New Zealand runner Nikki Hamblin stumbled and fell, accidentally tripping Abbey D’Agostino of the US.
Abbey got up first and helped Nikki back to her feet — but Abbey had injured her leg in the fall.
When it gave way and she fell back to the track seconds later, Nikki helped her up and stayed by her side to make sure she was OK.
Nikki only resumed the race
when she knew Abbey was able to walk on her own, and she waited at the finish line to greet her as she hobbled through the pain to complete the race.
Nikki Hamblin says, “I went down, and I was like, ‘What’s happening? Why am I on the ground?’
“Then suddenly there was this hand on my shoulder and she said: ‘Get up, get up, we have to finish this.’ I was like: ‘Yup, you’re right. This is the Olympics. We have to finish this.'”
She described Abbey D’Agostino as 'an amazing woman'.  The pair had never met before the collision.
Our greatest performance doesn't have to occur in the public arena or during the biggest sporting event of our lives. Sometimes we are at our best when we can put our own goals aside and help someone finish the course.

Thursday, August 18, 2016

What if ... ?

... it was you and your family?  Looking for work.

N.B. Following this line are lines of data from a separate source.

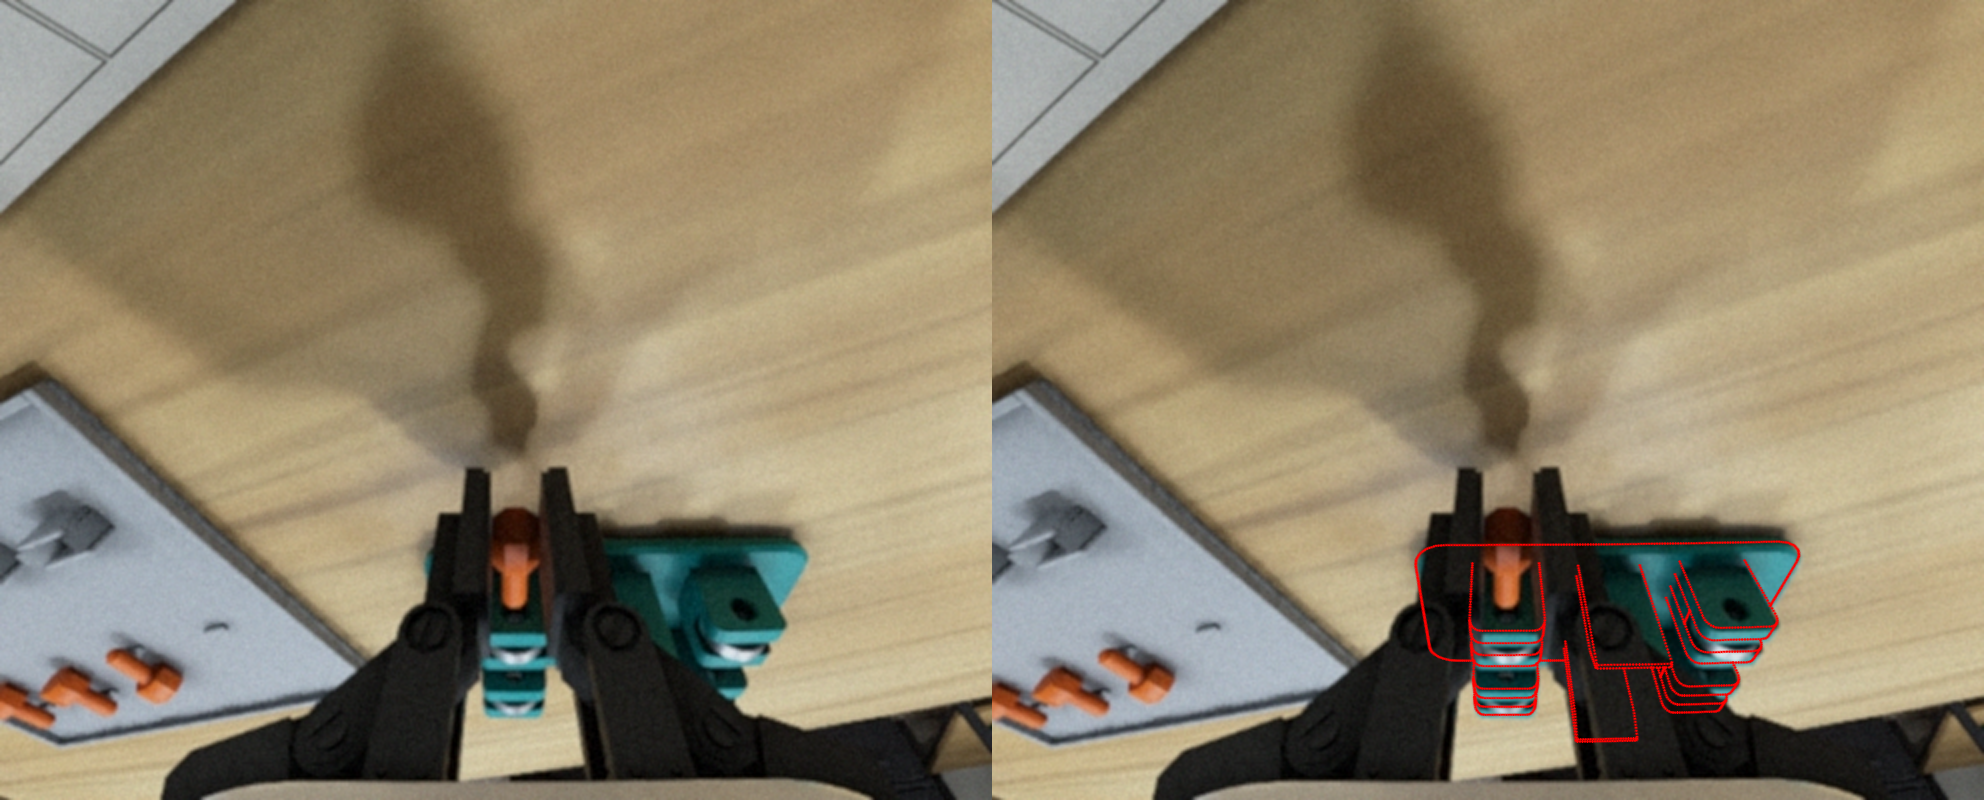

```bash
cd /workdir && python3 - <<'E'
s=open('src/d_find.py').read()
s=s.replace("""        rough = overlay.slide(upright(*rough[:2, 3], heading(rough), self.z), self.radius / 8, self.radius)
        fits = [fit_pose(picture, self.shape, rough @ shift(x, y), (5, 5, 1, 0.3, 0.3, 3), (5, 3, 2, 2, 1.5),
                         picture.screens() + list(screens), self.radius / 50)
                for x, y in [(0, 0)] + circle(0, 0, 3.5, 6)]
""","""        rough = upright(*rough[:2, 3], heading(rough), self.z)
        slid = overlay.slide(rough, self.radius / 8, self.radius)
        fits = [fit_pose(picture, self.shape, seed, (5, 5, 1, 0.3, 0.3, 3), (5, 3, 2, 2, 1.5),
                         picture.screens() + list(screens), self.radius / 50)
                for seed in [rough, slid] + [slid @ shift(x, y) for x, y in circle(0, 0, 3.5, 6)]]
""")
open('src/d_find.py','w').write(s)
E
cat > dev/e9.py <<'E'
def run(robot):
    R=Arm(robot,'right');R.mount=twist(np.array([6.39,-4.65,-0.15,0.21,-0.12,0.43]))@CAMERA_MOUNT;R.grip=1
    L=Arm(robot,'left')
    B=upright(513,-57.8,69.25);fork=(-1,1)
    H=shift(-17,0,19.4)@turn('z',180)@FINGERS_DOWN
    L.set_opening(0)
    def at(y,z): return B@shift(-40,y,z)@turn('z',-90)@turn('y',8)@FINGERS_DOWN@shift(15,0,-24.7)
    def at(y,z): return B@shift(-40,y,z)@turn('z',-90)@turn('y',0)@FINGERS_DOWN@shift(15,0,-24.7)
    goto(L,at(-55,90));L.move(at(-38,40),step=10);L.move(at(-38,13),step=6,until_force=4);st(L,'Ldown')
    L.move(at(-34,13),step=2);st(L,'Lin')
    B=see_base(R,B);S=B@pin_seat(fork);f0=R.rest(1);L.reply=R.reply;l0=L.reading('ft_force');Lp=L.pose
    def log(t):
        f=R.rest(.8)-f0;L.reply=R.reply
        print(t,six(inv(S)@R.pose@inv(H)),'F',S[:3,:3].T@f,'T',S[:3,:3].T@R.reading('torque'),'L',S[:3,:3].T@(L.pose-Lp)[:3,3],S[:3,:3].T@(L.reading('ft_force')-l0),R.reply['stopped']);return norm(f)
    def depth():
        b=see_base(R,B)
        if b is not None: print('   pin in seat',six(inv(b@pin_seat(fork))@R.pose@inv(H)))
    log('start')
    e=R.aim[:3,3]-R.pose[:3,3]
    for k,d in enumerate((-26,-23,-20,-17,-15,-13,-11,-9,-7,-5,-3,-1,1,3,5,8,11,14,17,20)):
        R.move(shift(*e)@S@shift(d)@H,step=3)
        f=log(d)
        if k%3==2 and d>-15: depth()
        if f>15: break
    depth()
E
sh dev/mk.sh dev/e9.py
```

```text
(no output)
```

The economic downturn that began in December 2007 was associated with a rapid rise in unemployment and with an especially pronounced increase in the number of long-term unemployed.  Of those who lost full-time jobs between 2007 and 2009, only about half were employed again by 2010.

If that was your family, what would you have done for the years?  Scrambling for work became the norm for the 8.8 million workers (BLS) that previously had been employed full time.  So you applied everywhere you could, but there weren't any jobs.  You lived on your spouse's salary perhaps and on whatever savings you might have had.  Unemployment, food stamps, ....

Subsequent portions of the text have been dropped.